Didn't John Adams and Thomas Jefferson die on the same day too? The parallel is pretty distant, but I suppose in their own field they were just as important. When I was writing my obituary essay about Ingmar Bergman on Monday, I at first included a parenthesis to say that Michelangelo Antonioni and Jean-Luc Godard were now the last surviving big-name directors of 1960s art-house cinema. Late in the day I had to take that sentence out, marveling at the strangeness of fate; word came over the Associated Press wires that Antonioni had died in Rome, at age 94.
I don't want to get dragged into some facile compare-and-contrast, or the sort of wonky taxonomy that reveals film snobbery at its most unpleasant. You can't imagine contemporary cinema without both Bergman and Antonioni any more than you can imagine the history of the American republic without both Adams and Jefferson. (Unlike the second and third presidents, the two filmmakers liked and respected one another.) As different as Bergman's intense, emotional dramas were from Antonioni's highly stylized landscapes of cosmopolitan anomie, both were responding to the same phenomenon: the perceived spiritual emptiness of Western civilization in the decades that followed the horrors of World War II.
As the letters in response to my Bergman article revealed, so-called art film retains the ability to provoke angry cultural warfare -- much of it irrelevant and ad hominem -- out of all proportion to its actual audience. Long after the resounding global victory of pop culture, some of its adherents still seem to feel threatened, or lectured, or condescended to, by the handful of oddballs who still want to sit through "Cries and Whispers" or Antonioni's "La Notte," or, I don't know, Pedro Costa's "Colossal Youth" (a film I'll discuss below). Is this something like the belief that heterosexual marriage will be fatally undermined if Doug and Russell can get hitched too?
It's partly true that the defenders of high-modernist culture, even as it lies in ruins around them, remain responsible for their own reputation. Bergman's death occasioned an outpouring of prose from aficionados all over the world, much of it heartfelt and inspired but some of it also extremely pompous. Consider Brian Baxter's essay in the Guardian, an apparent eulogy that belongs to the finest small-minded, carrion-crow tradition of English intellectualism. Baxter places Bergman among such "second rung, but never second rate" directors as Antonioni, Kurosawa, Satyajit Ray, Billy Wilder and Luchino Visconti, who "hover fitfully behind the handful of geniuses -- Bresson, Dreyer, Ozu, Renoir, Rossellini -- where poetry and originality transcend matter and realism."
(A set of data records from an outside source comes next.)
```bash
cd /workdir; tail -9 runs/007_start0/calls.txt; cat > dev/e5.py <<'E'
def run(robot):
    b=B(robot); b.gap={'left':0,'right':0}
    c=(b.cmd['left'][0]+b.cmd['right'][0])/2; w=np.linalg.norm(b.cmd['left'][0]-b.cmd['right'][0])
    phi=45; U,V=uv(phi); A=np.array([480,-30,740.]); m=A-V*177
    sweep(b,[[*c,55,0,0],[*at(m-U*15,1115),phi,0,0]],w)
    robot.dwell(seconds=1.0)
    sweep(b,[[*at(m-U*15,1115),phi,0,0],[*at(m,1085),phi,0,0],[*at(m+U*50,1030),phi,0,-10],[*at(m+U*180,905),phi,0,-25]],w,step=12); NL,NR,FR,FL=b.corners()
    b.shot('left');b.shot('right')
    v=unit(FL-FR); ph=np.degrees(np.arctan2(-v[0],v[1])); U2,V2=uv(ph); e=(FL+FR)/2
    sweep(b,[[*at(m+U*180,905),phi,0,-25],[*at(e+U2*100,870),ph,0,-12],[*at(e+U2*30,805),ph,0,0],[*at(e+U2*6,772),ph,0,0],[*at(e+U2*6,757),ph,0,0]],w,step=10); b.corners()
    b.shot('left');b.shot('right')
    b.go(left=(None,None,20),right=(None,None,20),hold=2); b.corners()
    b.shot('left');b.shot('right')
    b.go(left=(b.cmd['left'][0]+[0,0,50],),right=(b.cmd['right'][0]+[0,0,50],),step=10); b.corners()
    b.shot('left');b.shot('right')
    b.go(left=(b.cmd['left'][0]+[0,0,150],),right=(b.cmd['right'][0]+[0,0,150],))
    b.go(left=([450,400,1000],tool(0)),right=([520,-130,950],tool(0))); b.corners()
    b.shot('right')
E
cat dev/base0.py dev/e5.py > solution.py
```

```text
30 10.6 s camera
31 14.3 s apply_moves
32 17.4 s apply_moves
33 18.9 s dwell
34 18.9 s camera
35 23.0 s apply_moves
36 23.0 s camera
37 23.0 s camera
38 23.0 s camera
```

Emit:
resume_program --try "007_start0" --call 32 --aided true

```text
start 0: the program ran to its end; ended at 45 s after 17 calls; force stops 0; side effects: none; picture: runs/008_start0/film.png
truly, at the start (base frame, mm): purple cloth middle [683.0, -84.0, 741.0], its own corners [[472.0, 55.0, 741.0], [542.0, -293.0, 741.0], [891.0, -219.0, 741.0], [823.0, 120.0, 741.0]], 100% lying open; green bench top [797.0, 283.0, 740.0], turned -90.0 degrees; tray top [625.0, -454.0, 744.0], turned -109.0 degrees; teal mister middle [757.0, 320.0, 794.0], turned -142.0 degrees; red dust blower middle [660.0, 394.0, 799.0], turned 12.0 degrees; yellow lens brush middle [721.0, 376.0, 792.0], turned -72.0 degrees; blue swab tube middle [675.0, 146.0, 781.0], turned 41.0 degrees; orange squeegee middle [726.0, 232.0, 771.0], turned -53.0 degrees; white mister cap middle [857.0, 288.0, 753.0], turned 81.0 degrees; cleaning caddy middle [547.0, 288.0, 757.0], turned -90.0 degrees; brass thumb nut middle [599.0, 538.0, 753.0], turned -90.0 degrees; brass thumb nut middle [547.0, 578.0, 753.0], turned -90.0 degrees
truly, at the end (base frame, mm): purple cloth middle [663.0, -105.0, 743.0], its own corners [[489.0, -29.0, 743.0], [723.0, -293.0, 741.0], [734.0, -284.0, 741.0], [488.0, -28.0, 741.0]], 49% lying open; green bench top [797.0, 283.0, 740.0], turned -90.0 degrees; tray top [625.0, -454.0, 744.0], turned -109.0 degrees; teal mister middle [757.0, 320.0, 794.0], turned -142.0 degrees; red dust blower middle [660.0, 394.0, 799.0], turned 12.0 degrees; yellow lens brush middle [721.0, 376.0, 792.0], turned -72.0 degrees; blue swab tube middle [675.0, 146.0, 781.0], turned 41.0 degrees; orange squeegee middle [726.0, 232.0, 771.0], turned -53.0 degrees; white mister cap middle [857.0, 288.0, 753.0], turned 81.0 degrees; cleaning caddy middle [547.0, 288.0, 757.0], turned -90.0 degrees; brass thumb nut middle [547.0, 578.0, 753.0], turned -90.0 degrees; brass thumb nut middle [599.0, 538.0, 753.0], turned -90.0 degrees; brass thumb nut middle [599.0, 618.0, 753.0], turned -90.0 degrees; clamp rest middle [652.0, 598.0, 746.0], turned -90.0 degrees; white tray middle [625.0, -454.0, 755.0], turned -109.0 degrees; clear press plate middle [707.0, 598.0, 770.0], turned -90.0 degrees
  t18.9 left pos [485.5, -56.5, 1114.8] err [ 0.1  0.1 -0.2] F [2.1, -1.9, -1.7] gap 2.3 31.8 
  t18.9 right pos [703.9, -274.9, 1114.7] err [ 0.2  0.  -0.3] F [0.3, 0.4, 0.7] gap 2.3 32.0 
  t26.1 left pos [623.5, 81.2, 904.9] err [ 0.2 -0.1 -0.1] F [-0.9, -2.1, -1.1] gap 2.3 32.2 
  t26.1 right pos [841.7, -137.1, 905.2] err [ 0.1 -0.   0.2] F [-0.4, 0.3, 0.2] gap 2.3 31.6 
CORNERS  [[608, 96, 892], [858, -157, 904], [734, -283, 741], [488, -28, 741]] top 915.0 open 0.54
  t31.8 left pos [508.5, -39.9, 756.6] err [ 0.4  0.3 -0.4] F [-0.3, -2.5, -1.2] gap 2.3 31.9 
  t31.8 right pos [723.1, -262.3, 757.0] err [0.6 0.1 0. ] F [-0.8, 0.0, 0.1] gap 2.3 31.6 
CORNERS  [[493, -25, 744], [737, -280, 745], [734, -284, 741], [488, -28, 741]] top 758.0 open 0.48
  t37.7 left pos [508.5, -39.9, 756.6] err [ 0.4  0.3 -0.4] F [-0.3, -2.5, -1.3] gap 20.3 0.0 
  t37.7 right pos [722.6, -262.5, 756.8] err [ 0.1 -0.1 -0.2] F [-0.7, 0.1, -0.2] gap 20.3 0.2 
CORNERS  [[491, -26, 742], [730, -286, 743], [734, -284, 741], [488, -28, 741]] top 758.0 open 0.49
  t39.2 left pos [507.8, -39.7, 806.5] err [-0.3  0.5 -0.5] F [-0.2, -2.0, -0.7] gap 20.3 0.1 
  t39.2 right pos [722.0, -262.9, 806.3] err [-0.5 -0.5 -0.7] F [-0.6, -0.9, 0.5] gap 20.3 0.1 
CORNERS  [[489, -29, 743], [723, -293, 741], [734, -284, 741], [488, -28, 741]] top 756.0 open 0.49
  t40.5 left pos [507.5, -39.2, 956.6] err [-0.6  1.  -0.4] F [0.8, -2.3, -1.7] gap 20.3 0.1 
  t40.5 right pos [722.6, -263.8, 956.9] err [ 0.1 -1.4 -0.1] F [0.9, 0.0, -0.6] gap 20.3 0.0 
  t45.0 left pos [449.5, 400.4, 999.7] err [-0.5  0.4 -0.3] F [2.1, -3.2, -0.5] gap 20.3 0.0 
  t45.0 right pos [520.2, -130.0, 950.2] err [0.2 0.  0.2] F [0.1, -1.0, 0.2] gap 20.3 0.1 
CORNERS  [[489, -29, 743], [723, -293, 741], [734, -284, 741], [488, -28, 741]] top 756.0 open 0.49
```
I don't know what the last part of that sentence is supposed to mean, but the only conclusion I can draw is that Baxter thinks that Bergman, Antonioni, Wilder and the rest of his "second rung" are entirely too popular and well-known. (Where and why are they fitfully hovering? Are they like the plain-belly Sneetches, excluded from the weenie roast by star-bellies like Bresson and Renoir?) So I'd like to approach the simultaneous deaths of these two great filmmakers with some degree of humility, but without running away from my own opinions.
Many people I respect feel passionately about Antonioni's pictures, and one could definitely argue that his influence is more evident and more widespread in contemporary culture than Bergman's. I've always felt similar reservations about Antonioni's work as I do about Alfred Hitchcock's; in both cases, an extraordinary technical facility seems to put form ahead of content, style ahead of substance. Perhaps it's more accurate to say that for both directors form was content, and that this idea flowed from their most basic understanding of the world. In both cases, my problem is not so much with Antonioni or Hitchcock's movies (which I find powerful and impressive, though hardly ever moving) but with what I see as their baleful influence on later generations.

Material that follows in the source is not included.